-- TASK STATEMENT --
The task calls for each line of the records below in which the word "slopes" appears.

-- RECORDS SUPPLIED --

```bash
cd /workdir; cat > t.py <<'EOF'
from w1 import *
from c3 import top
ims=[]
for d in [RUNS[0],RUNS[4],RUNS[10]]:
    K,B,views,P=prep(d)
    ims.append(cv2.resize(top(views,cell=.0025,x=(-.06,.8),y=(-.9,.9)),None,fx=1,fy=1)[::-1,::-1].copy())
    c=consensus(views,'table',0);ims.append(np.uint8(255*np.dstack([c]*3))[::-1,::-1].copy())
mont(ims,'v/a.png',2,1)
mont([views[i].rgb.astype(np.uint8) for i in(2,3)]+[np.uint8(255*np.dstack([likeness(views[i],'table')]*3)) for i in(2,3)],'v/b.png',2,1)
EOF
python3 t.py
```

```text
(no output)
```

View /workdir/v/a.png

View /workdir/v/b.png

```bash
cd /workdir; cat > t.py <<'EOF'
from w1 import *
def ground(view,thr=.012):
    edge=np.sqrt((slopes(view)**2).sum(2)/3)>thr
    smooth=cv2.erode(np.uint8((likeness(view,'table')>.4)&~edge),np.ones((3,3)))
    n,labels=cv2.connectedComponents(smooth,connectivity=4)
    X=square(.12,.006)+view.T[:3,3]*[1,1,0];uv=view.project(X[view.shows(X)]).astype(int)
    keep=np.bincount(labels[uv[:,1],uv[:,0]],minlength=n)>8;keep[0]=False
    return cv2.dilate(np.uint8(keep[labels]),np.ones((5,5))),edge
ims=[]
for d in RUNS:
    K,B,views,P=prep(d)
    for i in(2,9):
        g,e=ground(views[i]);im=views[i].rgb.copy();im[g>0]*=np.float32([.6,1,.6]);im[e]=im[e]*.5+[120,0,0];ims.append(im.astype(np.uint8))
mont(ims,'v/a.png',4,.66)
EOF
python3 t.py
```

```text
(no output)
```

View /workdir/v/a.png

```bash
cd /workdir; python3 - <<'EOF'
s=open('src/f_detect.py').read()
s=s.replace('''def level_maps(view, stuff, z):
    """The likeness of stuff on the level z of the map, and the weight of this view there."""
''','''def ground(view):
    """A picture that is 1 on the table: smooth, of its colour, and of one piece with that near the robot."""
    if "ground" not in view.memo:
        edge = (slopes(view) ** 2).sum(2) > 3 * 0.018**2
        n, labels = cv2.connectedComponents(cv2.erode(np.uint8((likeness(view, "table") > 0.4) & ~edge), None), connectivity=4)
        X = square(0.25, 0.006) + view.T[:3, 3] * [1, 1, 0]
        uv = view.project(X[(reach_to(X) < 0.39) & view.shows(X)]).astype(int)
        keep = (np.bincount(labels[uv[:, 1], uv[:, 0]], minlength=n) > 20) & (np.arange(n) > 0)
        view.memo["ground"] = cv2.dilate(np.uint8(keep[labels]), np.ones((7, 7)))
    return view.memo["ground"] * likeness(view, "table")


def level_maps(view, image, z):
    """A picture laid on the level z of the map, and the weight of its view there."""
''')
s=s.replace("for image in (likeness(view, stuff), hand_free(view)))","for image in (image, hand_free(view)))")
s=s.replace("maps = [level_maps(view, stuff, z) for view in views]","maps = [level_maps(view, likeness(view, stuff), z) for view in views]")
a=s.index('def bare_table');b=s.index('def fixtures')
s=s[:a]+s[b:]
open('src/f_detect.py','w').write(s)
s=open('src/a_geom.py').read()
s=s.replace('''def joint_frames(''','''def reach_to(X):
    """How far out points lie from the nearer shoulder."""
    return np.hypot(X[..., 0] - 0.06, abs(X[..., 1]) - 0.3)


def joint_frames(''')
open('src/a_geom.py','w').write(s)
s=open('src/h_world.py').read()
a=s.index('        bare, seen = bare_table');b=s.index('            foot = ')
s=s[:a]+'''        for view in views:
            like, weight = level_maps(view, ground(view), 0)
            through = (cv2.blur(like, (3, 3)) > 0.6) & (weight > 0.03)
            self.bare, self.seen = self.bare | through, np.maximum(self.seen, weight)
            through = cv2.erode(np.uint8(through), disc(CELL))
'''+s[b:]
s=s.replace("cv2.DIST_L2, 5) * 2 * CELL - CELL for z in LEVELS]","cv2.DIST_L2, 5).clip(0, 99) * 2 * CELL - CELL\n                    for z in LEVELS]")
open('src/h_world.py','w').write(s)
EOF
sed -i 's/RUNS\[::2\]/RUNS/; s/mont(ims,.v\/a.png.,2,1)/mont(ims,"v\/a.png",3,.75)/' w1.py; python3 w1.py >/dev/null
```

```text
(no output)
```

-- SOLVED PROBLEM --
    edge=np.sqrt((slopes(view)**2).sum(2)/3)>thr
        edge = (slopes(view) ** 2).sum(2) > 3 * 0.018**2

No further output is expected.